A retrospective analysis included a heterogeneous group of 18 mechanically ventilated pediatric ICU patients with recurrent atelectasis. Nine patients (mean age, 4.4 ± 3.4 years) who received surfactant after standard mini-BAL were compared with nine patients (mean age, 4.7 ± 3.0 years) who underwent only standard mini-BAL. Gas exchange and pulmonary mechanic parameters in the two groups were compared. The peak inspiratory pressure (PIP), positive end-expiratory pressure (PEEP), paO2/FiO2, and partial arterial carbon dioxide pressure (paCO2) were analyzed with 3 × 2 multivariate analysis of variance, with the time of measurement (before treatment, 6 and 12 hours after treatment) as a within-subject factor and the type of treatment (mini-BAL only vs mini-BAL with surfactant) as a between-subject factor.
The groups did not differ in age (independent sample t test = 0.698). The parameters significantly changed with time after treatment (Wilks' λ = 0.027, F = 25.277, P < 0.001), and the treatment procedures had significantly different effects (time × treatment, Wilks' λ = 0.103, F = 6.070, P = 0.013). A significant univariate time-treatment interaction was not present only for SpO2 (F(2,32) = 2.167, P = 0.629). Subsequent analyses showed different effect of surfactant administration on PEEP compared with mini-BAL alone. In the mini-BAL only group, PEEP changed from 6.44 ± 1.13 cmH2O before treatment to 5.22 ± 0.83 cmH2O 6 hours after the treatment (P = 0.019), and remained the same 12 hours after the treatment.

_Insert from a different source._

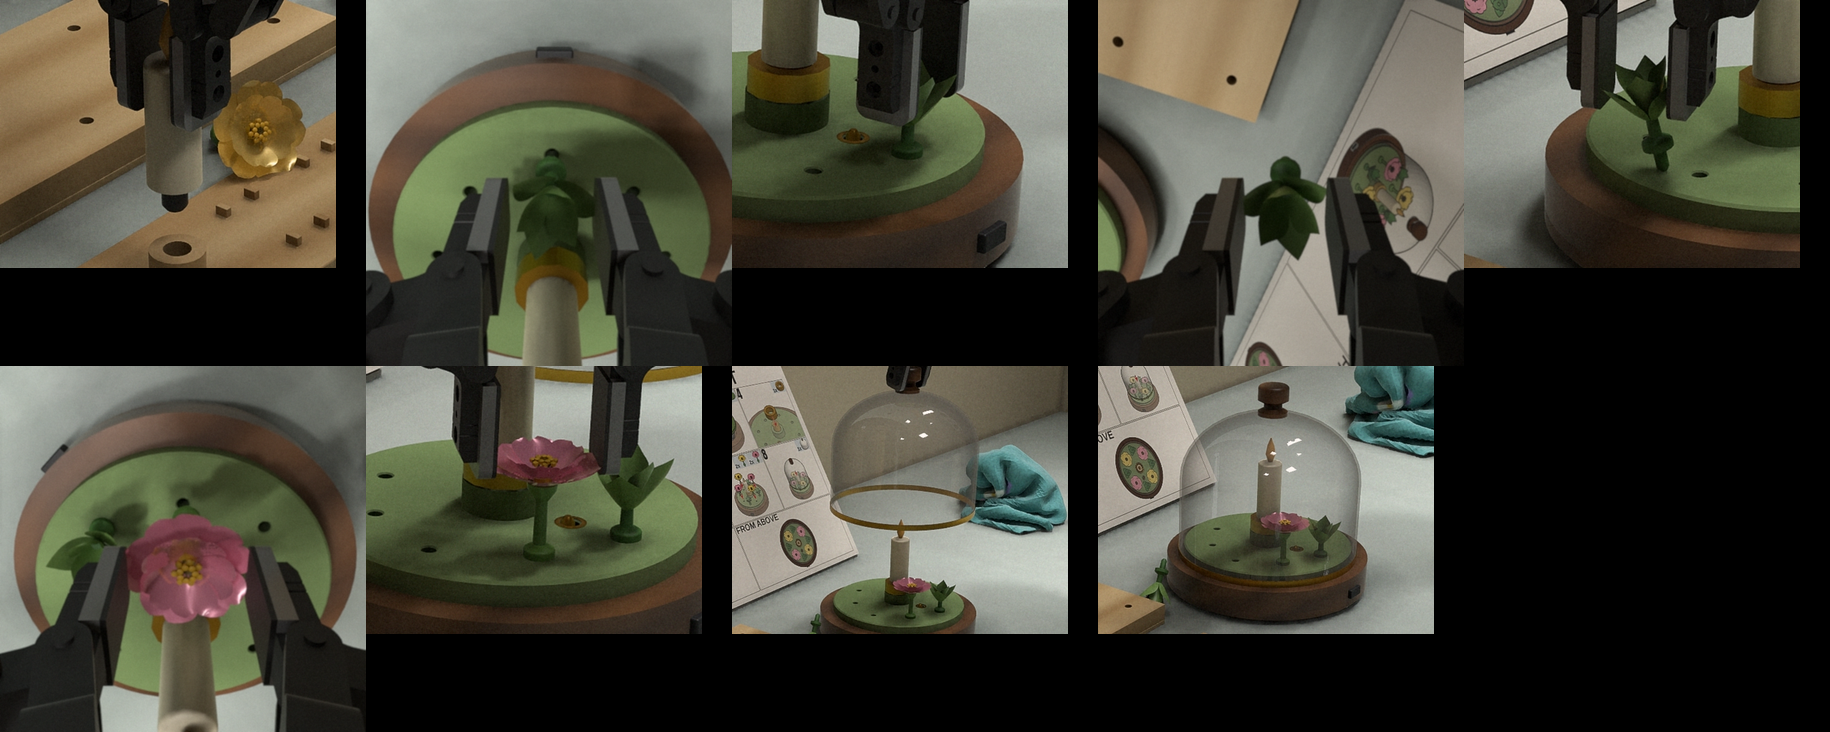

The group that received surfactant had significantly lower PEEP values compared with the mini-BAL only group 12 hours after the treatment (3.44 ± 0.72 before vs 5.22 ± 0.44 mmH2O after treatment, P = 0.025).
Mini-BAL is efficient in the treatment of recurrent atelectasis in pediatric ICU patients. Beneficial effects of surfactant administration after mini-BAL should be confirmed prospectively in a larger number of patients.